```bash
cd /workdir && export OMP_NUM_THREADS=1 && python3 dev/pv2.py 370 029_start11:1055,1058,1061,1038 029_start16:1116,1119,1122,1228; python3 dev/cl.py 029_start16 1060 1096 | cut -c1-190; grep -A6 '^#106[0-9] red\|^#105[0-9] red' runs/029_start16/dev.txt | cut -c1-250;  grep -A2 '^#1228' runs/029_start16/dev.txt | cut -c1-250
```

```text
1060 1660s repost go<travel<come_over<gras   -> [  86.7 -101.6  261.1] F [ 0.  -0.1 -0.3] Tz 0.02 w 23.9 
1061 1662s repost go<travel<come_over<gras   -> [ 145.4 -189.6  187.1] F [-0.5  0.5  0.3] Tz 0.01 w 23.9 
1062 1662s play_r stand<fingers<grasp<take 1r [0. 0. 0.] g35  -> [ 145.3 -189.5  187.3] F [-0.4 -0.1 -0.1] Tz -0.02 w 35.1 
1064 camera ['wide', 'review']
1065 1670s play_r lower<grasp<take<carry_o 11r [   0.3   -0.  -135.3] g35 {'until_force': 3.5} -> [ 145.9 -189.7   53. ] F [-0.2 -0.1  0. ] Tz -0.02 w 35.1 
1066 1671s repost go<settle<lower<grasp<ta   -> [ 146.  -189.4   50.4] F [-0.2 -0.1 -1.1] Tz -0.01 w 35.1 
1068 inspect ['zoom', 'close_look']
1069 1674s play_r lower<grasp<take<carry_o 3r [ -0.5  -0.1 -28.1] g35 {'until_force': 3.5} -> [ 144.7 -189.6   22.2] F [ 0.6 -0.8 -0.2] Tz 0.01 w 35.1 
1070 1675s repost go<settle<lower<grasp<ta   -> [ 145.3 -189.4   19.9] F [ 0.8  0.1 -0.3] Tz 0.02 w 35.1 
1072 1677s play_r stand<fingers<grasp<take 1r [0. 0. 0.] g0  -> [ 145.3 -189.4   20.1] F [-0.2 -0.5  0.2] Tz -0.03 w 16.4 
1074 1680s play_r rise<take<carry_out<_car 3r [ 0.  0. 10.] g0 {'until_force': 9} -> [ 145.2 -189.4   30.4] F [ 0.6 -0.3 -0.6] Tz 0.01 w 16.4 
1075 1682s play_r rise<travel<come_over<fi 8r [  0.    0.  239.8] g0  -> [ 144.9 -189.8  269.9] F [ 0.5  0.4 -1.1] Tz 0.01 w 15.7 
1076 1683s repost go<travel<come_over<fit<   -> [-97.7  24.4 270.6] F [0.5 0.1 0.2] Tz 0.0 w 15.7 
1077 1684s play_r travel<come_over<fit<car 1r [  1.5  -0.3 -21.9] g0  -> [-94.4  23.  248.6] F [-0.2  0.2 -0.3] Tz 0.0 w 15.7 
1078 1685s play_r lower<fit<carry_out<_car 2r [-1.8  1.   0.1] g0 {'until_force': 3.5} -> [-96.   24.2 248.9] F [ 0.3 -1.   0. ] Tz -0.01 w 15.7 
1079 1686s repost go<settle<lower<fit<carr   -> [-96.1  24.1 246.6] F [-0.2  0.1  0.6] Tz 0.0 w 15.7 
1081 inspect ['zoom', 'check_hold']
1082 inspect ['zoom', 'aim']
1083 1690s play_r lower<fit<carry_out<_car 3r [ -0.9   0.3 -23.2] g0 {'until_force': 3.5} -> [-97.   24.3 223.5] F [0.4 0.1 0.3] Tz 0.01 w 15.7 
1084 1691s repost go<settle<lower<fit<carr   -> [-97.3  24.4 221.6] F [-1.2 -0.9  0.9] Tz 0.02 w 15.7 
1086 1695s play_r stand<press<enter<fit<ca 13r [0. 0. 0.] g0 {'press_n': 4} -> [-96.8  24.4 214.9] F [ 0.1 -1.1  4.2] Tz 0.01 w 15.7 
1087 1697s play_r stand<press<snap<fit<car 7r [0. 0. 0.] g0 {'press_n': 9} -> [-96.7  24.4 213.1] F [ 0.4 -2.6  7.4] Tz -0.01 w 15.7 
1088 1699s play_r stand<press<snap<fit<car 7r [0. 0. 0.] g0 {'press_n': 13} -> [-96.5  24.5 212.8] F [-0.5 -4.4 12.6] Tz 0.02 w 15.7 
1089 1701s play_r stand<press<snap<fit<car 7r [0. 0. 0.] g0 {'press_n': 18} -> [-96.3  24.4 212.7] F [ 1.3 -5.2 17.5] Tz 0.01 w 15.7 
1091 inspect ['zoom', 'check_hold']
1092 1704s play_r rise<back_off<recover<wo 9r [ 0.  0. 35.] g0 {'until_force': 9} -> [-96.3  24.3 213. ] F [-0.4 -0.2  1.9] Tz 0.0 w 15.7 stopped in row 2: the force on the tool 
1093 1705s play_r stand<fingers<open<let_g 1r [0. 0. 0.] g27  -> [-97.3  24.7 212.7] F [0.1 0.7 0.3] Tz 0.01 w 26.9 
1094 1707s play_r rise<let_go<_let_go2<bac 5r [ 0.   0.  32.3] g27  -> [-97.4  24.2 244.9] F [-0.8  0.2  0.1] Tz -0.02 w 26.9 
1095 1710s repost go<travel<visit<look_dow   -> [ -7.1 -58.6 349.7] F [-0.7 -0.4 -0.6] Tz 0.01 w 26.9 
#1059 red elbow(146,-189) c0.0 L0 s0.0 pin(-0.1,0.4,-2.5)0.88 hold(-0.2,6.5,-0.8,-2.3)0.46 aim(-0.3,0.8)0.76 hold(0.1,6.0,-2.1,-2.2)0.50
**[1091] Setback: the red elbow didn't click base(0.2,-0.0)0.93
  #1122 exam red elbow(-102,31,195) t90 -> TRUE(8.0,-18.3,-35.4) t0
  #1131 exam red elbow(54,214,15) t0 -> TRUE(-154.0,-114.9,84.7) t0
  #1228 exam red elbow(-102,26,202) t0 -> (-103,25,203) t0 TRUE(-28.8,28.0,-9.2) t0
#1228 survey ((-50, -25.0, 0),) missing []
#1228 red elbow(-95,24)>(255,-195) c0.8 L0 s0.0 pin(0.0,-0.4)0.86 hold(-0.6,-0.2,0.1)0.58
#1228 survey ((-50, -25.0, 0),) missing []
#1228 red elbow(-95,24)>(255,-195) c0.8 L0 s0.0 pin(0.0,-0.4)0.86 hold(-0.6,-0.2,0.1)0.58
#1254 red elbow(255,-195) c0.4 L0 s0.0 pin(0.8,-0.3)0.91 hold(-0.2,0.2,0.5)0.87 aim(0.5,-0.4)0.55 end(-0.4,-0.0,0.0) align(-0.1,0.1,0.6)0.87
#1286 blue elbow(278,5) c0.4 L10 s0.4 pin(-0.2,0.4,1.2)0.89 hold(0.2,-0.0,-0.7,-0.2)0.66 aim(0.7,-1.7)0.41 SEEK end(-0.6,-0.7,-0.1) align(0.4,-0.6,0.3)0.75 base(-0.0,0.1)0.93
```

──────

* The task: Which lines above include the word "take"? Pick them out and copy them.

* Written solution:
1062 1662s play_r stand<fingers<grasp<take 1r [0. 0. 0.] g35  -> [ 145.3 -189.5  187.3] F [-0.4 -0.1 -0.1] Tz -0.02 w 35.1 
1065 1670s play_r lower<grasp<take<carry_o 11r [   0.3   -0.  -135.3] g35 {'until_force': 3.5} -> [ 145.9 -189.7   53. ] F [-0.2 -0.1  0. ] Tz -0.02 w 35.1 
1069 1674s play_r lower<grasp<take<carry_o 3r [ -0.5  -0.1 -28.1] g35 {'until_force': 3.5} -> [ 144.7 -189.6   22.2] F [ 0.6 -0.8 -0.2] Tz 0.01 w 35.1 
1072 1677s play_r stand<fingers<grasp<take 1r [0. 0. 0.] g0  -> [ 145.3 -189.4   20.1] F [-0.2 -0.5  0.2] Tz -0.03 w 16.4 
1074 1680s play_r rise<take<carry_out<_car 3r [ 0.  0. 10.] g0 {'until_force': 9} -> [ 145.2 -189.4   30.4] F [ 0.6 -0.3 -0.6] Tz 0.01 w 16.4 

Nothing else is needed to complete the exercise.